19. The Numerically Controlled Tower Type Combination Drive Pumping Unit in claim 11, wherein the drive system includes a small gear, a large gear, a first drive shaft, a small sprocket and a large sprocket; the small gear is fastened to an output shaft of the power system; the first drive shaft is installed on an operating platform via a first drive shaft seat; the large gear and the small sprocket are fastened to two ends of the first drive shaft respectively; the large gear meshed with the small gear; the large sprocket and the wire rope wheel are correspondingly fastened onto the wire rope wheel shaft; the small sprocket and the large sprocket are connected by a chain.

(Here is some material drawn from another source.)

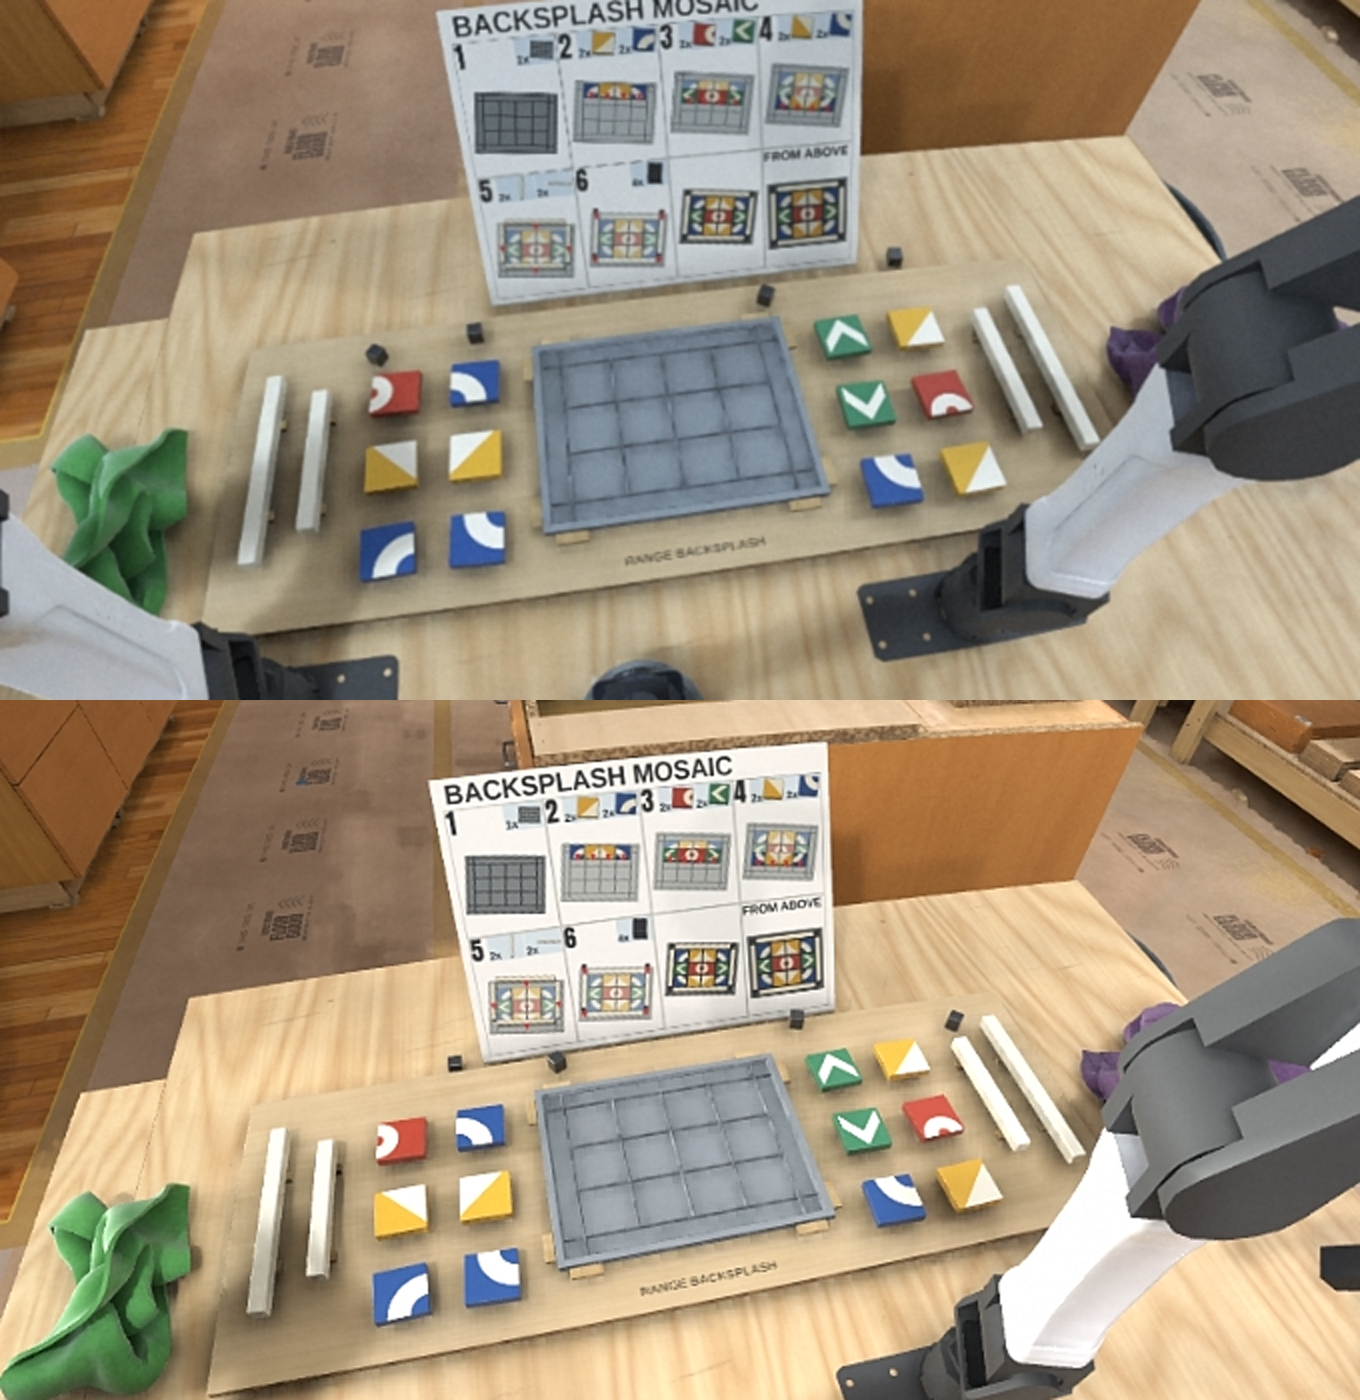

20. The Numerically Controlled Tower Type Combination Drive Pumping Unit in claim 8, wherein the drive system includes a small pulley, a large pulley, a first drive shaft, a small sprocket and a large sprocket; the small pulley is fastened to an output shaft of the power system; the first drive shaft is installed on an operating platform via a first drive shaft seat; the large pulley and the small sprocket are fastened to two ends of the first drive shaft respectively; the large pulley and the small pulley are connected by a belt; the large sprocket and the wire rope wheel are correspondingly fastened onto the wire rope wheel shaft; the small sprocket and the large sprocket are connected by a chain.

21. The Numerically Controlled Tower Type Combination Drive Pumping Unit in claim 9, wherein the drive system includes a small pulley, a large pulley, a first drive shaft, a small sprocket and a large sprocket; the small pulley is fastened to an output shaft of the power system; the first drive shaft is installed on an operating platform via a first drive shaft seat; the large pulley and the small sprocket are fastened to two ends of the first drive shaft respectively; the large pulley and the small pulley are connected by a belt; the large sprocket and the wire rope wheel are correspondingly fastened onto the wire rope wheel shaft; the small sprocket and the large sprocket are connected by a chain.

22. The Numerically Controlled Tower Type Combination Drive Pumping Unit in claim 10, wherein the drive system includes a small pulley, a large pulley, a first drive shaft, a small sprocket and a large sprocket; the small pulley is fastened to an output shaft of the power system; the first drive shaft is installed on an operating platform via a first drive shaft seat; the large pulley and the small sprocket are fastened to two ends of the first drive shaft respectively; the large pulley and the small pulley are connected by a belt; the large sprocket and the wire rope wheel are correspondingly fastened onto the wire rope wheel shaft; the small sprocket and the large sprocket are connected by a chain.

23. The Numerically Controlled Tower Type Combination Drive Pumping Unit in claim 11, wherein the drive system includes a small pulley, a large pulley, a first drive shaft, a small sprocket and a large sprocket; the small pulley is fastened to an output shaft of the power system; the first drive shaft is installed on an operating platform via a first drive shaft seat; the large pulley and the small sprocket are fastened to two ends of the first drive shaft respectively; the large pulley and the small pulley are connected by a belt; the large sprocket and the wire rope wheel are correspondingly fastened onto the wire rope wheel shaft; the small sprocket and the large sprocket are connected by a chain.